Psychologically, Kruse seems to have weathered his goal drought unscathed.

“I think it's important for a striker to score goals, definitely,” Kruse told DW before the Dortmund match. “But just because you haven't scored doesn't automatically mean that you've played badly.”

Not exactly the sort of thing you'd expect to hear from someone playing a position where single-minded determination is considered the first essential quality. But then again Kruse doesn't think of himself a classic striker at all.

The new hybrid

Max Kruse
Agile as midfielder, lethal as striker - Max KruseImage: picture alliance/dpa

The idea that every football team needs a big target-man striker in the middle, usually wearing the number nine, is roughly as old as the rule that you're not allowed to handle the ball; but lots of successful teams defy that truism. Barcelona do entirely without a classic center forward, as do Bayern Munich on occasion – much to Mario Mandzukic's chagrin.

As a result a "false-nine" position has evolved – a forward who sometimes occupies the area in front of goal but who also drops back to receive the ball or to catch out defenses by sneaking onto crosses unmarked.

Kruse says he never aspired to that role, but it's turned out to be one that suits him best.

"Actually I never saw myself as a true striker, but my coaches saw something more than I did," Kruse told DW. "I'd say I'm something of hybrid, which is a bit of a trend at the moment. A ‘false nine,' if you will."

To be effective a false nine has to develop a relationship with an attacking midfielder with whom he can swap positions. In Gladbach, Kruse has developed exactly this sort of partnership with Brazilian Raffael, who scored the first the Foals' goals against Dortmund. Kruse was the provider.

Kruse's flexibility makes him attractive for the German national team since he represents an alternative to classic center forwards like Miro Klose or Mario Gomez. He's been capped six times since 2013.

Late bloomer

Sidney Sam (r) and Max Kruse in national dress
Kruse and Sidney Sam are two players on Jogi's listImage: picture-alliance/dpa

In an age where the game's top players rise to prominence while they are still teenagers, Kruse is an anomaly. It's not often that a player gets his first national call-up at the age of 25. But Kruse took a while to realize his potential.

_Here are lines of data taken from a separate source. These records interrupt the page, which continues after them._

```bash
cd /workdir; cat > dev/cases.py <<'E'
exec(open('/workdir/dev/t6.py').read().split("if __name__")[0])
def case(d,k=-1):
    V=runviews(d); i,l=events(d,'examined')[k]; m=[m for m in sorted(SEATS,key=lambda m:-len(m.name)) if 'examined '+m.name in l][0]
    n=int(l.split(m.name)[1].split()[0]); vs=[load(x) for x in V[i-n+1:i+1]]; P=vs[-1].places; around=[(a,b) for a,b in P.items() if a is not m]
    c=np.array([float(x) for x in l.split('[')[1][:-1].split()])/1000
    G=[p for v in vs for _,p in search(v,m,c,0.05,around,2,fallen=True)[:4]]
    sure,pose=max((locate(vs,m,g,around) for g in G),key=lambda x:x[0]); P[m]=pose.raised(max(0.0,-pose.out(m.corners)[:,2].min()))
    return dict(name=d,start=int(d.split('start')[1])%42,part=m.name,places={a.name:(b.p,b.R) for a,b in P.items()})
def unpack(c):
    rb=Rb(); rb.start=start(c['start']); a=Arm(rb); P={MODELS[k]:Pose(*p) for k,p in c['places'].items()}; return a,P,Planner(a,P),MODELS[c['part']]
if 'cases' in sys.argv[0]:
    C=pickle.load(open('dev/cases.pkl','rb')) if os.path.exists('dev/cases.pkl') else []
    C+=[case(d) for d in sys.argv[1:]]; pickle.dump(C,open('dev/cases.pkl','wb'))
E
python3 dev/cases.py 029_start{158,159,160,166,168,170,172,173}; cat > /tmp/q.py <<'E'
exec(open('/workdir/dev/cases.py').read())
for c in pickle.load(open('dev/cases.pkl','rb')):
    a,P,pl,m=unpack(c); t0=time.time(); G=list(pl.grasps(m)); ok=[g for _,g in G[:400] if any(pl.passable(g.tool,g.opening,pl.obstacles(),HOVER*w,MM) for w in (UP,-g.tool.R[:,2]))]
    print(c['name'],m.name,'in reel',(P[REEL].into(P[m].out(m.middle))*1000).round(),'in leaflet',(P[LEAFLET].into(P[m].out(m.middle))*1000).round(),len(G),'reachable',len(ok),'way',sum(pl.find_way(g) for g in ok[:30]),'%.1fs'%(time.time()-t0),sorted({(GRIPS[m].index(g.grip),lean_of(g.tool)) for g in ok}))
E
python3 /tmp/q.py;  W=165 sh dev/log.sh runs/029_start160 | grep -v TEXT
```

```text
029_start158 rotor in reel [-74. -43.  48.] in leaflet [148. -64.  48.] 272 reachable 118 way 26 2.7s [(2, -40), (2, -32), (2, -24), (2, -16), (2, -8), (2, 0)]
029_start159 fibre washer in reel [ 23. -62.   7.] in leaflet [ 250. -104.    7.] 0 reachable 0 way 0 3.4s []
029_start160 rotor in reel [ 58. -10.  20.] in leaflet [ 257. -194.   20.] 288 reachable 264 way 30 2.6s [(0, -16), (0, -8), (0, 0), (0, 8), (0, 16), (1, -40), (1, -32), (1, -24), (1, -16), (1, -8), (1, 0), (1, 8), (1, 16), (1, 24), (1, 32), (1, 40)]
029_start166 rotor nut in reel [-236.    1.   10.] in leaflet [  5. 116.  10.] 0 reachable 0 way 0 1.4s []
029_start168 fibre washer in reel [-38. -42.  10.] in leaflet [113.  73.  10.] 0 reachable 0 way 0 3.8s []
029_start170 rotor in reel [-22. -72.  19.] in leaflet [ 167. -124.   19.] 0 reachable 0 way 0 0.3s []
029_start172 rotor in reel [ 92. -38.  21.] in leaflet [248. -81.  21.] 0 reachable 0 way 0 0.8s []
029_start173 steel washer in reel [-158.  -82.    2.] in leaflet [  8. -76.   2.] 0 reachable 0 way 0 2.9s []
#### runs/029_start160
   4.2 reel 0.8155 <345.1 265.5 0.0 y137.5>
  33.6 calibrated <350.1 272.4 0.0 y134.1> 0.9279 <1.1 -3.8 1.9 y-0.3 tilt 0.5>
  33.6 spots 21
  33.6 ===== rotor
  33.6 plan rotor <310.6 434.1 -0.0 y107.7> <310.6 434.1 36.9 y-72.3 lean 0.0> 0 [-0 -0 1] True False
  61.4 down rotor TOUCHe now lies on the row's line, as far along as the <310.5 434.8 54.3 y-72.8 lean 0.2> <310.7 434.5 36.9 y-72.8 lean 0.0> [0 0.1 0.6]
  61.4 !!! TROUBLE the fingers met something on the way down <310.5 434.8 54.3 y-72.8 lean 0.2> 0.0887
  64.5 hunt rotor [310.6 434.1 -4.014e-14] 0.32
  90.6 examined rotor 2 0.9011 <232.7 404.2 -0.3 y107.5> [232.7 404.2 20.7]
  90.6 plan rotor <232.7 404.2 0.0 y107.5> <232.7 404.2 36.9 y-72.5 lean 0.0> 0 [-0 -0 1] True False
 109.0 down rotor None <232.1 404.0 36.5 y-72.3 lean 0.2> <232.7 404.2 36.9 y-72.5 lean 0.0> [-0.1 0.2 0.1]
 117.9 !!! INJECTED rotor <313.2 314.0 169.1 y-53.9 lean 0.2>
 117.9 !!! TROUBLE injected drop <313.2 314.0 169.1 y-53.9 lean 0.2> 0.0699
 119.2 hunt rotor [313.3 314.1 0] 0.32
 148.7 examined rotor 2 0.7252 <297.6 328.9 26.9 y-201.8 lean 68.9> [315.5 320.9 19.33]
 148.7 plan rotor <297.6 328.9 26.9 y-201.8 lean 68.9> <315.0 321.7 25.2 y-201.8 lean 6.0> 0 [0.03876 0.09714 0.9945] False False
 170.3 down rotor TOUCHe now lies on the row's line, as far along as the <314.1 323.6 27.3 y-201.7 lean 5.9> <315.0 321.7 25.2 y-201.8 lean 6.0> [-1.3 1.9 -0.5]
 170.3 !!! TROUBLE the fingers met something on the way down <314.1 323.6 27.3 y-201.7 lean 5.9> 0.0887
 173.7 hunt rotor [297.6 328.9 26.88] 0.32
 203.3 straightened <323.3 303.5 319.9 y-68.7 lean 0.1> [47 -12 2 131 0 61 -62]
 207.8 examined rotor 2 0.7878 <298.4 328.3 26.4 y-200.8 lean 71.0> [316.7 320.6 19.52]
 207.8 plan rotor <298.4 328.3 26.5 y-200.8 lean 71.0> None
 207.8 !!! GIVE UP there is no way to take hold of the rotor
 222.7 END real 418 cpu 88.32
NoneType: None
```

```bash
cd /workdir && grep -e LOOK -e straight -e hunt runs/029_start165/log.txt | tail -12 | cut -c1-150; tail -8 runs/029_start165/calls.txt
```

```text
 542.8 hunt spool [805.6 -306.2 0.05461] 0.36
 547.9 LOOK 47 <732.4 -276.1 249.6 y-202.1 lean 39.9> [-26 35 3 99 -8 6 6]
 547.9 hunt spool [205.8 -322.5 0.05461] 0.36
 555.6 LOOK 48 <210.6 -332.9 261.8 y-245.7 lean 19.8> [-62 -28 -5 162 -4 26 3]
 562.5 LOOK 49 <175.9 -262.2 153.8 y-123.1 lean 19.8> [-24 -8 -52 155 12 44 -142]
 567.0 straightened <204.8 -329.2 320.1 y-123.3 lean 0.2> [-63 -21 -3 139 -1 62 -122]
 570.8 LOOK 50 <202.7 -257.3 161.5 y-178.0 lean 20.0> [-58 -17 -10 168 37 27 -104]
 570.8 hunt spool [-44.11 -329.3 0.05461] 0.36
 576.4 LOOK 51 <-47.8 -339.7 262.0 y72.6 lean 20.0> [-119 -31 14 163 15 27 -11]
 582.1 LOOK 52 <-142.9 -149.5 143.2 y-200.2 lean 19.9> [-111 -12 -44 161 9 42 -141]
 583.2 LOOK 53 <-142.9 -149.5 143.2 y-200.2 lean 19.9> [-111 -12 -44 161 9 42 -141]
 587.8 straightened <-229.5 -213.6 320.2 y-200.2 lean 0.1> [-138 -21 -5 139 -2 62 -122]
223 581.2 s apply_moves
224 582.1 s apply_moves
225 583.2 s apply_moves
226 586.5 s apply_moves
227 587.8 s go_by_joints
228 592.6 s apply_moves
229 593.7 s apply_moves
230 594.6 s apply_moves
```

The northern German played his youth football at Werder Bremen – a club long known for its attacking style of play – and his goal against Dortmund depended on a level of ball skills not many out-and-out forwards possess.

He spent three seasons at St. Pauli, before moving to first Freiburg and then Gladbach. With his rise to the top levels of first-division German football, Kruse improved his work ethic and started putting in the extra shifts that often separate the great from the good.

"I think it's simple to get to the top – the trick is to stay there," Kruse said. "To do that you have to invest more than others. For a long time during my career, I relied on my talent. Now I've arrived where I always wanted to be. And to stay there is going to require a certain amount of discipline and ambition."

As if to remind Kruse that his position the Nationalelf isn't certain, Jogi Löw left him out of the squad for Germany's most recent friendly in favor of a young striker in the traditional mold, Pierre-Michel Lasogga.

But Kruse does not seem to have an attitude problem. And the sight of the 26-year-old "false nine" faking one of the Bundesliga's best right backs out of socks on Saturday must have reminded Löw that Kruse might represent a very useful alternative indeed.

Max Kruse was interviewed by Barbara Mohr for DW's football magazine, “Bundesliga Kick Off,” which airs on Mondays and Tuesdays.